Relativism, a philosophy embraced by postmodernism, considers things like morality and justice as matters of personal conviction or cultural tradition. In his book Without A Doubt, RTB philosopher/theologian Kenneth Samples explains, “Both forms of ethical relativism (subjectivism and conventionalism) depend on the untenable position that virtue is invented, rather than discovered.” In other words, morality and, by extension, justice lack an objective foundation, such as in God.
Ken points out, “If morality is invented, there really is no ultimate right or wrong.” Such a scenario poses serious problems, however, both practical and judicial. Invented morality means that people possess no inherent right to criticize, judge, or condemn the actions of others because there is no universal absolute standard to hold them to. Thus, the pursuit of justice is rendered pointless. Why put anyone on trial if their actions were right according to their own convictions or culture? Logic and experience indicate that ethical relativism does not and cannot work.
On the other hand, moral absolutism does present a viable option. Ken says of moral absolutism, “It asserts that objective, universal, and unchanging moral standards exist….Absolutism affirms that these values are distinct from, and independent of, the human mind and will.” In other words, absolutism holds that morality is something that we discover, rather than invent.
Admittedly, absolutism is a very unpopular philosophy. We humans crave justice, but we don’t like having our own actions judged as right or wrong. Yet without absolute moral values justice, truth, and morality can’t really exist in any meaningful sense.
An Alternate Ending
In the case of the Orient Express situation (inspired, by the way, by the real-life tragedy of the Charles Lindbergh family), there’s little question that the dead man deserved what happened to him. After all, how could you not want to avenge the murder of a child? But this recent film adaptation doesn’t let the characters off the hook so easily. In the end, no one seems to feel good about what they’ve done. There’s no indication of elation or release.
As my husband and I discussed the movie, I pondered how the story might have turned out differently if the various characters had forgiven the criminal instead of exacting payback.

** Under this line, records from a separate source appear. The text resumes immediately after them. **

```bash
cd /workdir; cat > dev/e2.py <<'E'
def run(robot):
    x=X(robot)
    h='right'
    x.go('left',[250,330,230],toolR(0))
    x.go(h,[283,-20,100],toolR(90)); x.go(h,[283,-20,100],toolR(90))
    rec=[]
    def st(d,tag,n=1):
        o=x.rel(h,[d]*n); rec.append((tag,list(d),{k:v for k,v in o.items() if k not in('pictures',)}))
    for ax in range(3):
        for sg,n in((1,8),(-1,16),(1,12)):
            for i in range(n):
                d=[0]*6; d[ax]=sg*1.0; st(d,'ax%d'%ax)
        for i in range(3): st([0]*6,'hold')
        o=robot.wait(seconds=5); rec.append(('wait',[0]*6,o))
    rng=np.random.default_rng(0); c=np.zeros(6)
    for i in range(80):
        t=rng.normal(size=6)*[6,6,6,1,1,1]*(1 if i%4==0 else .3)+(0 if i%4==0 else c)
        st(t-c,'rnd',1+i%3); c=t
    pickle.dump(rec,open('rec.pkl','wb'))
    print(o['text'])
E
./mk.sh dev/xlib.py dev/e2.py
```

Forgiving something as horrific as the murder of a child goes against every fiber of our being. One character, a Protestant missionary, tells the Catholic Poirot that she disdains Catholic views of confession and forgiveness because there are some things that, in her view, should not be forgiven, even by God.
We believe that God forgives us our sins; but also that He will not do so unless we forgive other people their sins against us. There is no doubt about the second part of this statement. It is in the Lord’s Prayer, it was emphatically stated by our Lord. If you don’t forgive you will not be forgiven. No exceptions to it. He doesn’t say that we are to forgive other people’s sins, provided they are not too frightful, or provided there are extenuating circumstances, or anything of that sort. We are to forgive them all, however spiteful, however mean, however often they are repeated. If we don’t we shall be forgiven none of our own….To be a Christian means to forgive the inexcusable, because God has forgiven the inexcusable in you.
Corrie ten Boom observed in the shelters she established for fellow holocaust survivors that those who forgave their tormentors were best able to rebuild their lives and move on, but the victims who harbored bitterness remained broken. Though a staunch advocate for forgiveness, Ten Boom knew it is more easily said than done. She described forgiving a repentant former concentration camp guard as “the most difficult thing I had ever had to do…But forgiveness is not an emotion…Forgiveness is an act of the will.” Yet she didn’t rely on her own will to forgive the former guard; rather she sent God a silent plea for help, asking Him to “supply the feeling” of forgiveness as she reached out to take the man’s hand. God answered her request.
When we’re wronged, instinct urges us to exact revenge and to cling to anger. But Jesus councils otherwise, instructing us to let go of the poison of bitterness and resentment and to place our troubles in the hands of the God who “works righteousness and justice for all the oppressed”—in due time.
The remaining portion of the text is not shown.